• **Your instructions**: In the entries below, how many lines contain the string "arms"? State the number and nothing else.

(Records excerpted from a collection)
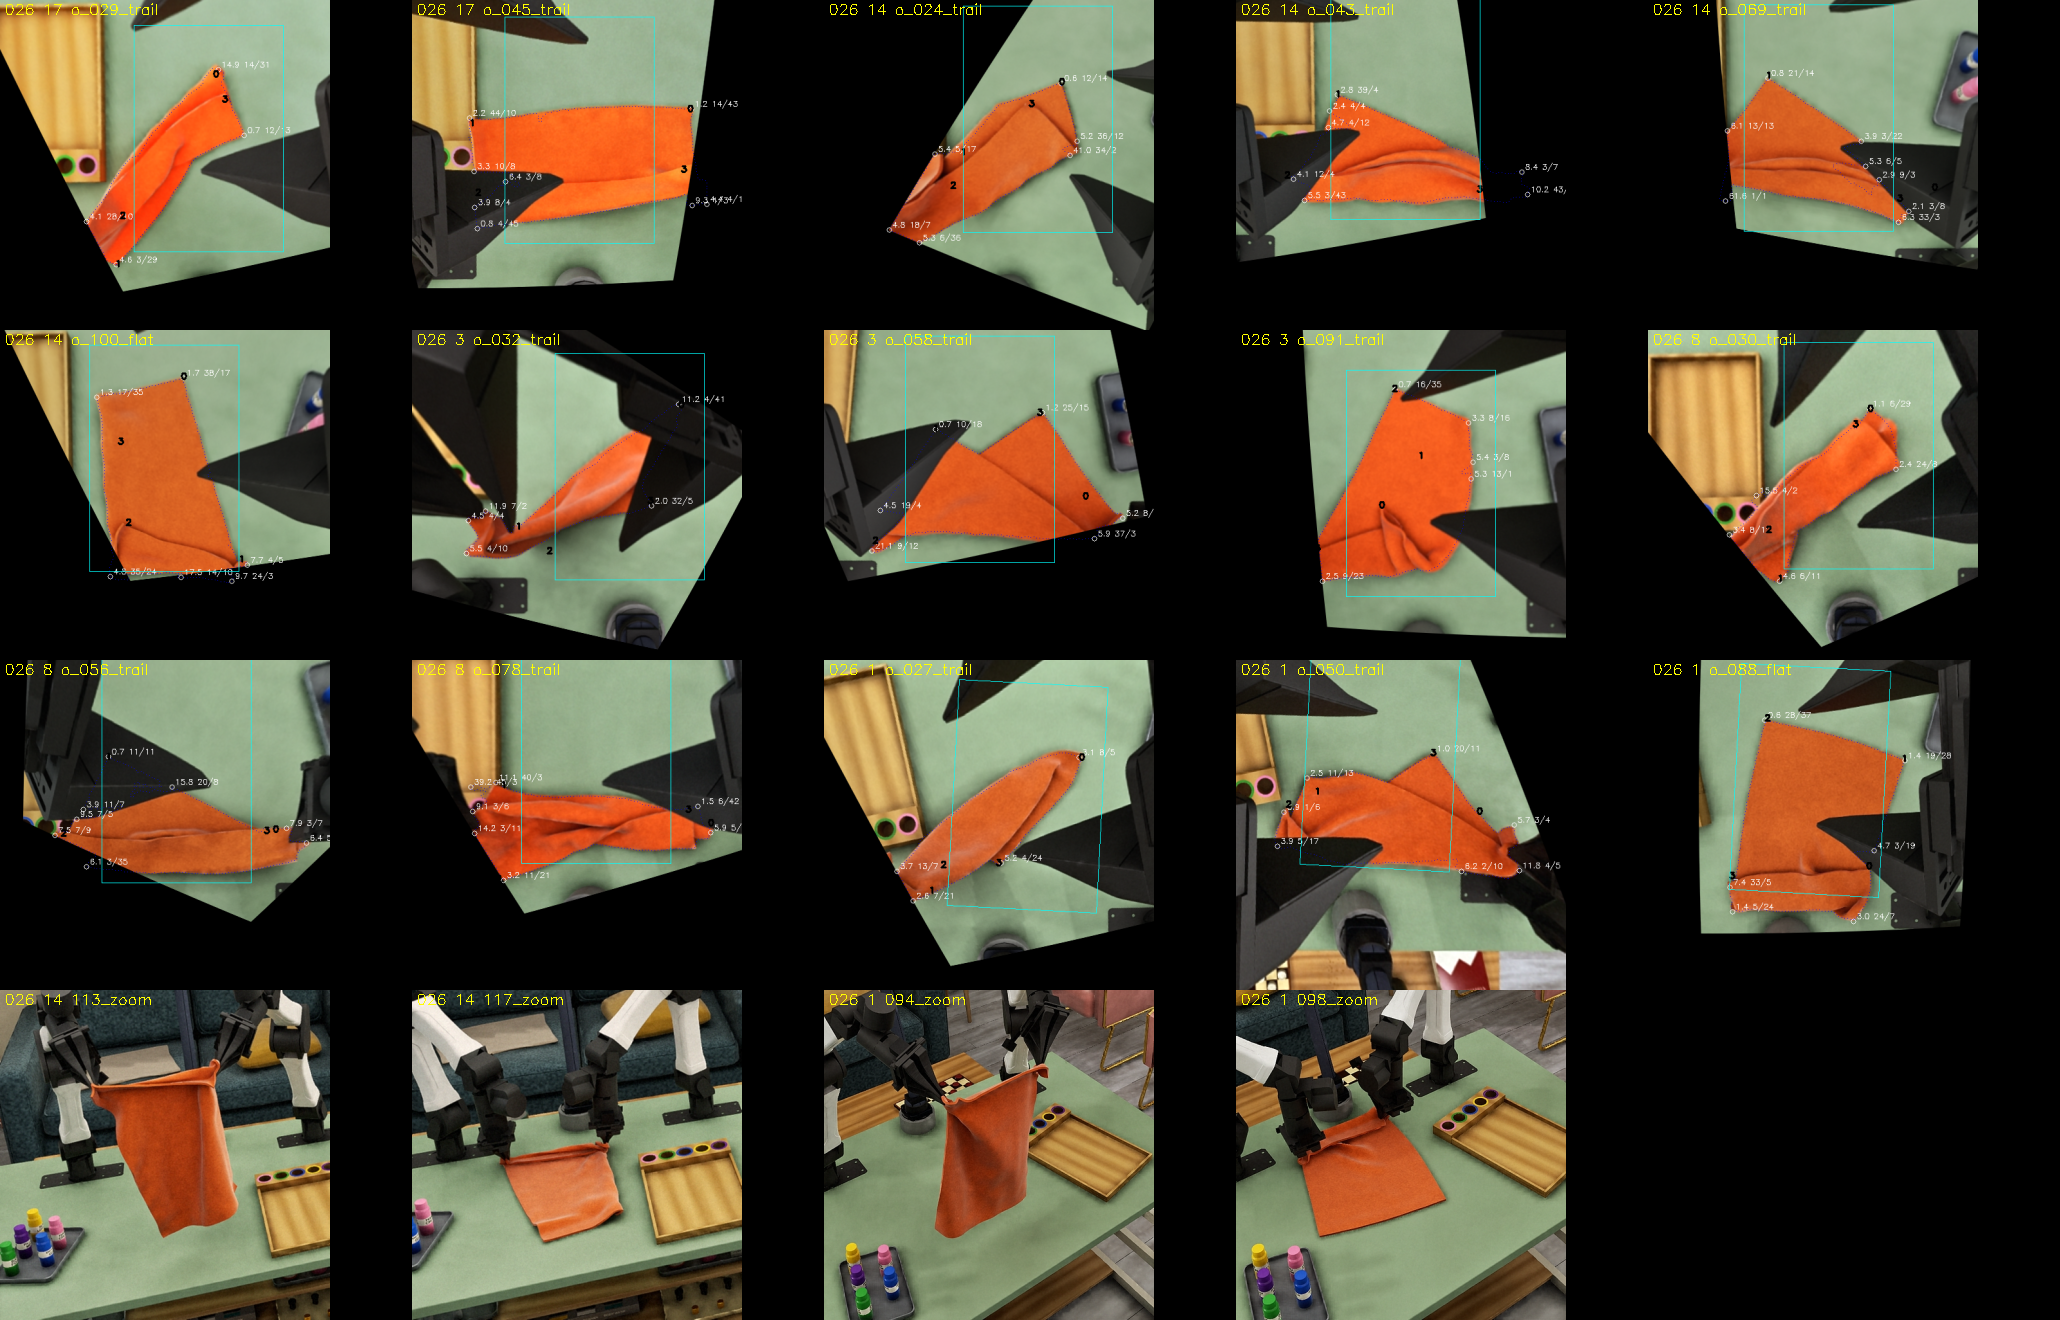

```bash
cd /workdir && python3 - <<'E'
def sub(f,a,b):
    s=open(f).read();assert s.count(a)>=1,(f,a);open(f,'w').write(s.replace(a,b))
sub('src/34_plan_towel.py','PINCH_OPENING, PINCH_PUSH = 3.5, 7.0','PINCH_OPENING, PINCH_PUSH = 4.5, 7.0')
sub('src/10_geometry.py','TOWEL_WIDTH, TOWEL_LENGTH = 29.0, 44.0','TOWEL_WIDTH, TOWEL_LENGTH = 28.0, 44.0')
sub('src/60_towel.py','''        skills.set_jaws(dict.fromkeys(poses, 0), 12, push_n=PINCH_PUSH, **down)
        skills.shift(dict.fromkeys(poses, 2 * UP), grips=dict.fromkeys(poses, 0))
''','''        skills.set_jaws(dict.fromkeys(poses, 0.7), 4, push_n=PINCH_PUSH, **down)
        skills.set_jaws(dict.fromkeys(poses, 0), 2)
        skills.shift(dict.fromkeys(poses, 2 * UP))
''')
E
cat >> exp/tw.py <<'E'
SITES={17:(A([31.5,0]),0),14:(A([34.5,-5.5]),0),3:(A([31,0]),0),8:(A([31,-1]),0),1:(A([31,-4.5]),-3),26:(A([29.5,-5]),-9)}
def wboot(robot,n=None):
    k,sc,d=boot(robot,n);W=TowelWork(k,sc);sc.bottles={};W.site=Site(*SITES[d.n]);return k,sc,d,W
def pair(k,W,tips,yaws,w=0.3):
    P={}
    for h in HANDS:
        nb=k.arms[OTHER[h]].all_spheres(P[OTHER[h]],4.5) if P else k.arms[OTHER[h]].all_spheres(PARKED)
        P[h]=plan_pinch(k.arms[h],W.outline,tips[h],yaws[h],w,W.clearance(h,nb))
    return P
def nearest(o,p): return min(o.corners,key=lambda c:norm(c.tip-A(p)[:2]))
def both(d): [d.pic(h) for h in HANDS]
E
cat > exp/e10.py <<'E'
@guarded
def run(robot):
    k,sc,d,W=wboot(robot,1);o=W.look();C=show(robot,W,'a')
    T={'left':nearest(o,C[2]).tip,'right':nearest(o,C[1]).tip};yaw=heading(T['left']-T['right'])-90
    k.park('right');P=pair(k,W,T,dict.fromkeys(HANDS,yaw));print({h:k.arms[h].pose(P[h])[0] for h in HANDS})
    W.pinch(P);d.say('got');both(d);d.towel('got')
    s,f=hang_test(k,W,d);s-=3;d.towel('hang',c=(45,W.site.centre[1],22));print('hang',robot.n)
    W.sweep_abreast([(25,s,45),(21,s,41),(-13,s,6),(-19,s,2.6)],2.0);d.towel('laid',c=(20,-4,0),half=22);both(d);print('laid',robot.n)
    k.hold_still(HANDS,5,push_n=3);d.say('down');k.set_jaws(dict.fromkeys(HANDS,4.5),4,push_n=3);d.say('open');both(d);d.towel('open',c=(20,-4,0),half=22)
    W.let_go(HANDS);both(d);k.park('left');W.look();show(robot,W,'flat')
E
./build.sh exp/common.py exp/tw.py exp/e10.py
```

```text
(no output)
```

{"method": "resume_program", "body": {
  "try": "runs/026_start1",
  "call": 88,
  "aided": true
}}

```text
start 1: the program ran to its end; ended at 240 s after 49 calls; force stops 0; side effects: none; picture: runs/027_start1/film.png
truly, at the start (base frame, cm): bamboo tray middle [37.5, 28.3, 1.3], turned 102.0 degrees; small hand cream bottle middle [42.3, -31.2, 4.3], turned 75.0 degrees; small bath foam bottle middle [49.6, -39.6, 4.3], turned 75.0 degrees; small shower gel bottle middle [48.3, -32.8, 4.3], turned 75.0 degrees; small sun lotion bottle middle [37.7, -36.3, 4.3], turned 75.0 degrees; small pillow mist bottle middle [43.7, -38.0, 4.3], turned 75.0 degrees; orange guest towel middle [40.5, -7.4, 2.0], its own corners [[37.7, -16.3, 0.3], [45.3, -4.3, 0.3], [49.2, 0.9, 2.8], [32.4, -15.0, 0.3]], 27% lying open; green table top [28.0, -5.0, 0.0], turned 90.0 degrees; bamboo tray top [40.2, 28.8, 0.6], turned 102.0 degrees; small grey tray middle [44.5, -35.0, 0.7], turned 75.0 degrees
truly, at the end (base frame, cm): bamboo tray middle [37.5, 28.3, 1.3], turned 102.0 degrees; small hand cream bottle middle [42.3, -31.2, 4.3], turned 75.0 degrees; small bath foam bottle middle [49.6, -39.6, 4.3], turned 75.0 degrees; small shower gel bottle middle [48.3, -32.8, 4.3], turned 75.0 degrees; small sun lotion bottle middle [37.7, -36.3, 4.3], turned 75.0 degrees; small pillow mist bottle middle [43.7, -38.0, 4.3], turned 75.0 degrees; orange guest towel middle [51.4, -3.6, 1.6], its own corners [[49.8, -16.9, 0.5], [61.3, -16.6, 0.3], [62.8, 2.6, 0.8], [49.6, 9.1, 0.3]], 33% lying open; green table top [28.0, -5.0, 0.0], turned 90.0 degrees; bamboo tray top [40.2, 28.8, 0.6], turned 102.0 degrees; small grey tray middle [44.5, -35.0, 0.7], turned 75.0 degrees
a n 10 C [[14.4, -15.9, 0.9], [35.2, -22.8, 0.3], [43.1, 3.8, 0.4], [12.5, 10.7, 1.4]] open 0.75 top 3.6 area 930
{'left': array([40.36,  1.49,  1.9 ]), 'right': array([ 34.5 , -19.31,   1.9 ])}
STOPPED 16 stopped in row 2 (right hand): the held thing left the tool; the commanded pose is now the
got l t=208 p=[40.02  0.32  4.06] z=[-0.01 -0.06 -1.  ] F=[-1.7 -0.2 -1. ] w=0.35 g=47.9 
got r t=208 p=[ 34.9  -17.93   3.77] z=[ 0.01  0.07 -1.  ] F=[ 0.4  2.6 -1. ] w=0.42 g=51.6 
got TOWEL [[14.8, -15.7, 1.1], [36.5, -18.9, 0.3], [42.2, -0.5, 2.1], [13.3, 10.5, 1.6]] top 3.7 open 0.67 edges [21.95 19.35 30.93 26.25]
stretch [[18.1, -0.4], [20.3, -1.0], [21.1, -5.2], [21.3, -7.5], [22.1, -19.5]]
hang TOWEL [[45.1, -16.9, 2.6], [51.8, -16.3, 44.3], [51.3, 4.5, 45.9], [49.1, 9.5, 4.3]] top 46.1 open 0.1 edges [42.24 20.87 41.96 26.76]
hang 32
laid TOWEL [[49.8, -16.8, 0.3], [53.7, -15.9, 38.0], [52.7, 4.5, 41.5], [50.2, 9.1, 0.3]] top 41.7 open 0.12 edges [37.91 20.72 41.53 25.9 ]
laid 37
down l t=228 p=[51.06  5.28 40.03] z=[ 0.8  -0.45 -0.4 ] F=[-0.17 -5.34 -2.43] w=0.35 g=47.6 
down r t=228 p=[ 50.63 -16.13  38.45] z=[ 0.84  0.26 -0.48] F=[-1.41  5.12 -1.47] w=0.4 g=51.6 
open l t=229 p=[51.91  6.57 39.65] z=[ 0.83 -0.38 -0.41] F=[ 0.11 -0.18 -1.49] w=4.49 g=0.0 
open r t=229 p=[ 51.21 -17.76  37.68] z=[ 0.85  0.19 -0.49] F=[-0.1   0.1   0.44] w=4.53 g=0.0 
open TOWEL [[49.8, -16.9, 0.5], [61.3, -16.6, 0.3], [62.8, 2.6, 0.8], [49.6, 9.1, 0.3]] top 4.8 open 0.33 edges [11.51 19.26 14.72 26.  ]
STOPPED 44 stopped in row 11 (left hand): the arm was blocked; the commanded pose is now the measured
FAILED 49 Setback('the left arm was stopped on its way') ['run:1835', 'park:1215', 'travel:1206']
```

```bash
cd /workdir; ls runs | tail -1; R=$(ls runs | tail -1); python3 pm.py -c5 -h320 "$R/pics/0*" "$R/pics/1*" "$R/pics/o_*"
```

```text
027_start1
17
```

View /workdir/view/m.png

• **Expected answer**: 3